You need to see the Cathedral on the gothic angevin style as Cathedral de la Holy Trinity or Cathédrale de la Sainte Trinité ,and the Basilica of Notre Dame d’Avresniéres  in the roman style architecture. This Church was first mentioned in the 11C and offered to the sisters Benedictines a century later; they had it rebuilt but took several years because the War of  Hundred Years, and the arrow was done in 1538.  It goes into a bad deterioration and it became necessary to rebuilt identically finishing in 1887 . The Church of the Cordeliers was attached to the convent of the Franciscans built end of the 14C  but added very important baroque additions in the 17C like the porch and the altar. You come to see interesting sites such as the shower baths of Laval opened in 1927 with an Art Déco style and a granite façade and glass and ceramics in the interior were added after the bombings of 1944.The Viaduc crossing the Mayenne river done in 1856 and 25 meters high. The jardin de la Perrine with a high level promenade been an old private park purchased by the city in 1885 that is surrounded by a mansion from the 18C.  The park is share by a French and English style garden and a rosary and also has an orangerie from the 19C as well as a petting animal zoo with goats ,ducks and rabbits. You ,also, will find the tomb of Douanier Rousseau.
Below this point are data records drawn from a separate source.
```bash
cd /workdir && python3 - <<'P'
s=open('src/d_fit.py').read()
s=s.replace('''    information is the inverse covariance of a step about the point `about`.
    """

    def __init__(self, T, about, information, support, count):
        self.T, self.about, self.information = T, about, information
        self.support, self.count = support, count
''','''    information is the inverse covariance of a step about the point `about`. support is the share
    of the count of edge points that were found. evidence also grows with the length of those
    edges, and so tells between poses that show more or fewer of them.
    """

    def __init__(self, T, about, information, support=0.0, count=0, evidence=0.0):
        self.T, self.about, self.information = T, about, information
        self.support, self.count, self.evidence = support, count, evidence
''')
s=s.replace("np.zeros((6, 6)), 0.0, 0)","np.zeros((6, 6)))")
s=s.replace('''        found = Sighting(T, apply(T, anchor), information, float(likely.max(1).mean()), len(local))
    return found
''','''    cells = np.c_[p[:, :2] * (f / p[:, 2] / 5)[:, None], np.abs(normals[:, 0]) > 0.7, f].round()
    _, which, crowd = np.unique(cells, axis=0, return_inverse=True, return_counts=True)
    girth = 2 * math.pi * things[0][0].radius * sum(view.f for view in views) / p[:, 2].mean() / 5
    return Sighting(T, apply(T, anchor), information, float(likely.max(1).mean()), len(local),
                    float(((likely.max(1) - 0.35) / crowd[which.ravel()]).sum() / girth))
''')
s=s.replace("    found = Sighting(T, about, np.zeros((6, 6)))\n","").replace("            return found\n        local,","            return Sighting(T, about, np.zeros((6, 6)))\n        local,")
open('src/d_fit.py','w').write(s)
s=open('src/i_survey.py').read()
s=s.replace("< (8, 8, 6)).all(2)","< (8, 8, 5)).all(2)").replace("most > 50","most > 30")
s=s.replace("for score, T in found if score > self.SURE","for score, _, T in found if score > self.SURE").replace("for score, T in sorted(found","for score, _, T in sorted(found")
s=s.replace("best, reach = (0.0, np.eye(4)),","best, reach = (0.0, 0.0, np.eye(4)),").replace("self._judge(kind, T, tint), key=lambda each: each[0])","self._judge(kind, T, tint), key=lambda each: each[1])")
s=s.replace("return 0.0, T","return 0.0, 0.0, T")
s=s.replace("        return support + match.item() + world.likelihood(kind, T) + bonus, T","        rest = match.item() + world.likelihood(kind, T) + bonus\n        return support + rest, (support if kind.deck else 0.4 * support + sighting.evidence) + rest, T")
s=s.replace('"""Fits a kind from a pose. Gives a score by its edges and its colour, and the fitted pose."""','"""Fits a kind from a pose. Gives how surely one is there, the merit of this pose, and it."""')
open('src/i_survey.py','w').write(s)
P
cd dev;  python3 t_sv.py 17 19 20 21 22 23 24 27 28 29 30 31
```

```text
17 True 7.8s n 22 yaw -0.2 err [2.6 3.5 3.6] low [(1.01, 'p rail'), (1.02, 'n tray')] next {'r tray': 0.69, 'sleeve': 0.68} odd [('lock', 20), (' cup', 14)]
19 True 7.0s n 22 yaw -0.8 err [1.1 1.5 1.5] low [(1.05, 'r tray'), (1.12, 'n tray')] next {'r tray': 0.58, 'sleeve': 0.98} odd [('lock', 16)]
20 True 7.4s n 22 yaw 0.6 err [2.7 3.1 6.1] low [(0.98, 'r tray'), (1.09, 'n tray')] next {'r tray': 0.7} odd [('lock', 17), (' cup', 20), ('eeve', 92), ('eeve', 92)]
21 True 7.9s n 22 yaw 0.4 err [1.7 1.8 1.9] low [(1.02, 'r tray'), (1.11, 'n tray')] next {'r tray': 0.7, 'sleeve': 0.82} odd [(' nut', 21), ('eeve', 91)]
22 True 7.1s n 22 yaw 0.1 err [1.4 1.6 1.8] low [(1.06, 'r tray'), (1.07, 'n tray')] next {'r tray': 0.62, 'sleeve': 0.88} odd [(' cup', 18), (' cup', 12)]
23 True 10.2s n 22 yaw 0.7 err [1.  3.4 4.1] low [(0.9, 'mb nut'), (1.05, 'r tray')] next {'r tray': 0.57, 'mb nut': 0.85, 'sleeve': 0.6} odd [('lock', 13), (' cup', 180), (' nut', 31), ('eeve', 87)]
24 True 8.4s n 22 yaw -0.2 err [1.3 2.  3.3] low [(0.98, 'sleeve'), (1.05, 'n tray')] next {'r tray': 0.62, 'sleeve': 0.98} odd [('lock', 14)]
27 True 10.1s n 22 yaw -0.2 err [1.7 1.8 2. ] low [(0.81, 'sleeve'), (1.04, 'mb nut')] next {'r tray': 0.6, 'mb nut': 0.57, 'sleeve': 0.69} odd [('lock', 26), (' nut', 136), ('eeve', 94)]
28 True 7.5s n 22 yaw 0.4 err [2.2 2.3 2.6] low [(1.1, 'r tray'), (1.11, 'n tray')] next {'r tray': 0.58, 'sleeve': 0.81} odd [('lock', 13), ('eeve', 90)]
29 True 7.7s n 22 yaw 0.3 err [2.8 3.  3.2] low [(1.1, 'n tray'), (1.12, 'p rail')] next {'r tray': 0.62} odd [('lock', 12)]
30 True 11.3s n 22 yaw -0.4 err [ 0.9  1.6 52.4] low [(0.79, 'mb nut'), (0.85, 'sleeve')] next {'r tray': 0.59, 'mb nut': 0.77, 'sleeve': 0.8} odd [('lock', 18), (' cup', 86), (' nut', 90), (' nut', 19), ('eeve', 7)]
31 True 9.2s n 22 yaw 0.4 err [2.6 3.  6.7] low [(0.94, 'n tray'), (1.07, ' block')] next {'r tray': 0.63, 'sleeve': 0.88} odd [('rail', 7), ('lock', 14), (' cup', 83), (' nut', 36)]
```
There are museums such as the Vieux Château museum  known for the collection of Naîf arts with works of Douanier Rousseau  and others from the same movement such as Jean-Joseph Sanfourche, Séraphine Louis, Lucien Le Guern, and Robert Tatin; and now call the naïf art museum but has as well a collection of portraits from the 19C and by Charles Landelle, Auguste Anastasi, and Guillaume Fouace as well as illustrations by Léopold Lelée , designs of old Laval, engravings, weapons and ceramics.  It has in addition a collection dedicated to ethnology of Africa and Asia with a stamp of Utagawa Kunisada and historic relics such as those from Saint Tugdual and the work bag of Ambroise Paré.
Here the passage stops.